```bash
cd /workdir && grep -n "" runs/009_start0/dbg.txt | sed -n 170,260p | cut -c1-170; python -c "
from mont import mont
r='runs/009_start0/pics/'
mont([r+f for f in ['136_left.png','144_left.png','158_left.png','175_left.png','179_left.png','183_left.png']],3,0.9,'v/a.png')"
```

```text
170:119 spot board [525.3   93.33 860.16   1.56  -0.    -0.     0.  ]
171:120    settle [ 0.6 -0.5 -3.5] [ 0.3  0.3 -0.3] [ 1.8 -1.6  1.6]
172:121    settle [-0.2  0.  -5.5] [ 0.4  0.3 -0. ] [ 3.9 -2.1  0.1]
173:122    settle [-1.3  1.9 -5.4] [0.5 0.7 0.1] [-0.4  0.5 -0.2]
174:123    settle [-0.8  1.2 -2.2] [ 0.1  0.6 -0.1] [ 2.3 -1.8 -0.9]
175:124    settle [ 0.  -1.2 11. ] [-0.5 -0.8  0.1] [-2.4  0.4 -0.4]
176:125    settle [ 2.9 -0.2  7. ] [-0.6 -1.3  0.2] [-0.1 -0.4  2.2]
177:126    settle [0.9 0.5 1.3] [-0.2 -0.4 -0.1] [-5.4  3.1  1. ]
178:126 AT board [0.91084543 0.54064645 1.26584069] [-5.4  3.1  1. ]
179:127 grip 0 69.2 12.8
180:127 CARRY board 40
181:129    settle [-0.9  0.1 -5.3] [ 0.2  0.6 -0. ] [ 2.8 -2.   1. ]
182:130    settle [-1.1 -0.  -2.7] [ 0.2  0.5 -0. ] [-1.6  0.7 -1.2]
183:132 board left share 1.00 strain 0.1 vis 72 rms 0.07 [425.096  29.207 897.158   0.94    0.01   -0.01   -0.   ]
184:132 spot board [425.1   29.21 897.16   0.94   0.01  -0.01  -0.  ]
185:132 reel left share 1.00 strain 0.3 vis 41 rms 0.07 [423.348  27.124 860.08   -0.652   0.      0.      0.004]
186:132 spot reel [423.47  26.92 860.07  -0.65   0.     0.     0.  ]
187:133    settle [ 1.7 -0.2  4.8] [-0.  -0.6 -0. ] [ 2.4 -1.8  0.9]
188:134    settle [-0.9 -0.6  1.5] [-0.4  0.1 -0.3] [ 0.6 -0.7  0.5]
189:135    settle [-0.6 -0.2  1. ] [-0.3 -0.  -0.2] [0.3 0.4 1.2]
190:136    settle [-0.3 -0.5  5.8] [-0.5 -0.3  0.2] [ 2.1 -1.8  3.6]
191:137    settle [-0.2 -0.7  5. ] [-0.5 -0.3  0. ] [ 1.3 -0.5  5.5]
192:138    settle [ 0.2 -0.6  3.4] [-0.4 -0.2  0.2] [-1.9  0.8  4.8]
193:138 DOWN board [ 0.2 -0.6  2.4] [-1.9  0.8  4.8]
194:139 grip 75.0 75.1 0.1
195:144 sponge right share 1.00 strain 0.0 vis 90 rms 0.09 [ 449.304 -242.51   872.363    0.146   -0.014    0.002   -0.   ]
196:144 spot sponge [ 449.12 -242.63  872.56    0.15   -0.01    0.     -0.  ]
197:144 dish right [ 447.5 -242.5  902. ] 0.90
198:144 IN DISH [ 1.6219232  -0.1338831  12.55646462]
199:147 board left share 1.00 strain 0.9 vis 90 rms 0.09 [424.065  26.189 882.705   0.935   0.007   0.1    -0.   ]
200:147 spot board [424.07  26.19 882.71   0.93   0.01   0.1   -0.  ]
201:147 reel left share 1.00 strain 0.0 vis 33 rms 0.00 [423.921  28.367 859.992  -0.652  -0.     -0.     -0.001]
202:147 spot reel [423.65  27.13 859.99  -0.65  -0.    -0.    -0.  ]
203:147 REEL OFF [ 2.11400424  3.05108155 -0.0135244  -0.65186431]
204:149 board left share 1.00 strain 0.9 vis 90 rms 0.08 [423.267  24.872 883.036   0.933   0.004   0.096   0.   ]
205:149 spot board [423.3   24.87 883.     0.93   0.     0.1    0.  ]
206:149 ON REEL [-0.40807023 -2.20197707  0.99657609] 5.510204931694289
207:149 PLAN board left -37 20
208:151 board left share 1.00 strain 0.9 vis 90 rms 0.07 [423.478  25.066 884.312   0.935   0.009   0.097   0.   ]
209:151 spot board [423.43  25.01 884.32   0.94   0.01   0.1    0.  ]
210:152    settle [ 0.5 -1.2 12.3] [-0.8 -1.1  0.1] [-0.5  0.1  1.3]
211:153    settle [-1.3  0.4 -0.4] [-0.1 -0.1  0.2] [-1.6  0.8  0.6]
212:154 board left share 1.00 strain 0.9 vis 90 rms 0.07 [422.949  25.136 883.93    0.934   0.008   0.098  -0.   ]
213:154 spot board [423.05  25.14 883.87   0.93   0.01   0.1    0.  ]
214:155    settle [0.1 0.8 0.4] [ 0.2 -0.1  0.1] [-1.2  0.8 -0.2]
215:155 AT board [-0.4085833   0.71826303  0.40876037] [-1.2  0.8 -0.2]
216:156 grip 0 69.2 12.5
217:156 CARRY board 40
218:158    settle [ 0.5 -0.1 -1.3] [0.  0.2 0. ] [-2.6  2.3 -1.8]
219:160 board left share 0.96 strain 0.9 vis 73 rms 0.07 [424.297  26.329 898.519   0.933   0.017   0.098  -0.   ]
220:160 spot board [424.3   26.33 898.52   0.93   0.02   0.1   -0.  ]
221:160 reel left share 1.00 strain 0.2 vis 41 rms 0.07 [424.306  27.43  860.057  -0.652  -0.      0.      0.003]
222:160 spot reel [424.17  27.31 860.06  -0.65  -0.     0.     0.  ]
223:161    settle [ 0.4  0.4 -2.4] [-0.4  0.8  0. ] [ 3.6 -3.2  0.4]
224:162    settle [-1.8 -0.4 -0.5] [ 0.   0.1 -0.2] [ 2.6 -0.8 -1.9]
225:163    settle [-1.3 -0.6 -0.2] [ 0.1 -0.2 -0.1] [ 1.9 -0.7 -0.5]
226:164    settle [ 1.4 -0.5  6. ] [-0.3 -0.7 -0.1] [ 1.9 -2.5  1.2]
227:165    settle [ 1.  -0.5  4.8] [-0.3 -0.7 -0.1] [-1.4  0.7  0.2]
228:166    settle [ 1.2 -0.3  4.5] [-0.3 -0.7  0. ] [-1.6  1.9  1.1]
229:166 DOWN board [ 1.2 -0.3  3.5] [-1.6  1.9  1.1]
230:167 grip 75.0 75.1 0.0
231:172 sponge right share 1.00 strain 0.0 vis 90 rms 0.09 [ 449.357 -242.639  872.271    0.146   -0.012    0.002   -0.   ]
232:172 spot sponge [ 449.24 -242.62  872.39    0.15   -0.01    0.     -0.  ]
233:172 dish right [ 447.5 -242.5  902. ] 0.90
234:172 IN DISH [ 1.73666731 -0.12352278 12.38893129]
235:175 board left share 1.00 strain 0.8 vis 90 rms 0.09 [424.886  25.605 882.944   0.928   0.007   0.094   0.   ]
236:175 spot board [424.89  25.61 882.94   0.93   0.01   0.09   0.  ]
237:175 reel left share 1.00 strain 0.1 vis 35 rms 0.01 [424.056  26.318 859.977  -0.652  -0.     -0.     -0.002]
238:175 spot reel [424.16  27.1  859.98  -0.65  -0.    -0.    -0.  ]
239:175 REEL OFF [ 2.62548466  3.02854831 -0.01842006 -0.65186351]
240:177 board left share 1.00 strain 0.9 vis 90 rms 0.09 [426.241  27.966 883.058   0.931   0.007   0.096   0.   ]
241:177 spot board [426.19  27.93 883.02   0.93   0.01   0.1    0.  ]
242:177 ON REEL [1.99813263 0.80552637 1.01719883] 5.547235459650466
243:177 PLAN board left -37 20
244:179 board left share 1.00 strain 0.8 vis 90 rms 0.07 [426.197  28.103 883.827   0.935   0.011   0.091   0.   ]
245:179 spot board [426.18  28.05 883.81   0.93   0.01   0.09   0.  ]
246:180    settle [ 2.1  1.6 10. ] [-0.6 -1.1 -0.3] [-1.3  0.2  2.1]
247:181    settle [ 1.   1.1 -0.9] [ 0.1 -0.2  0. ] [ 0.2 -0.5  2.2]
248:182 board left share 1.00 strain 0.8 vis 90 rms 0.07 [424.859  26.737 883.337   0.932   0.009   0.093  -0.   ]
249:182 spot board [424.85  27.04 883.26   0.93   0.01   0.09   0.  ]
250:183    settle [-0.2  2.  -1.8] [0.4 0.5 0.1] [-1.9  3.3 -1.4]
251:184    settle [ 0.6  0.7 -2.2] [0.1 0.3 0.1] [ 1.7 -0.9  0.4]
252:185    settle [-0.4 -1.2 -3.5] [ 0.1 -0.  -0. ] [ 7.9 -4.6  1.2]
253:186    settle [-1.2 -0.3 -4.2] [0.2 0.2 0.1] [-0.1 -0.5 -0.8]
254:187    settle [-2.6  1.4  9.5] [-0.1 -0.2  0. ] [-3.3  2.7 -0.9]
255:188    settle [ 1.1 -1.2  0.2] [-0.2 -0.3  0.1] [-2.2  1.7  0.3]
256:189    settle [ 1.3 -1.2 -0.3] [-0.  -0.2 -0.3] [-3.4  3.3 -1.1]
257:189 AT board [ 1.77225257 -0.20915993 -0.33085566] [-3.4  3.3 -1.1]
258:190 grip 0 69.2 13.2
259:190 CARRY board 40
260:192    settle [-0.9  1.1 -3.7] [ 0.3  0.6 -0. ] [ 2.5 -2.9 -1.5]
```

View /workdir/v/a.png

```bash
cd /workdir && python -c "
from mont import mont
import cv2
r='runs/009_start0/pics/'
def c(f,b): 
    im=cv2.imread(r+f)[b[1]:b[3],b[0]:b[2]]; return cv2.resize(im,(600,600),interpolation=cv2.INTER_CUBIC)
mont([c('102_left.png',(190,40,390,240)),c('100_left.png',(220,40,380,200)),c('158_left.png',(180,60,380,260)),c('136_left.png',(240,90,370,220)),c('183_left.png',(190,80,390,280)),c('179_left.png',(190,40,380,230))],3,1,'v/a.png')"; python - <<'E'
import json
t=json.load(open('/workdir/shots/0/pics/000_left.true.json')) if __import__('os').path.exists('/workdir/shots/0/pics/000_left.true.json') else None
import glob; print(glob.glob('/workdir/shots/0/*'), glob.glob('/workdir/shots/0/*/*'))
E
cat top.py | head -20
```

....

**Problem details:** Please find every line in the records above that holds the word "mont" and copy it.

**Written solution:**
from mont import mont
mont([r+f for f in ['136_left.png','144_left.png','158_left.png','175_left.png','179_left.png','183_left.png']],3,0.9,'v/a.png')"
from mont import mont
mont([c('102_left.png',(190,40,390,240)),c('100_left.png',(220,40,380,200)),c('158_left.png',(180,60,380,260)),c('136_left.png',(240,90,370,220)),c('183_left.png',(190,80,390,280)),c('179_left.png',(190,40,380,230))],3,1,'v/a.png')"; python - <<'E'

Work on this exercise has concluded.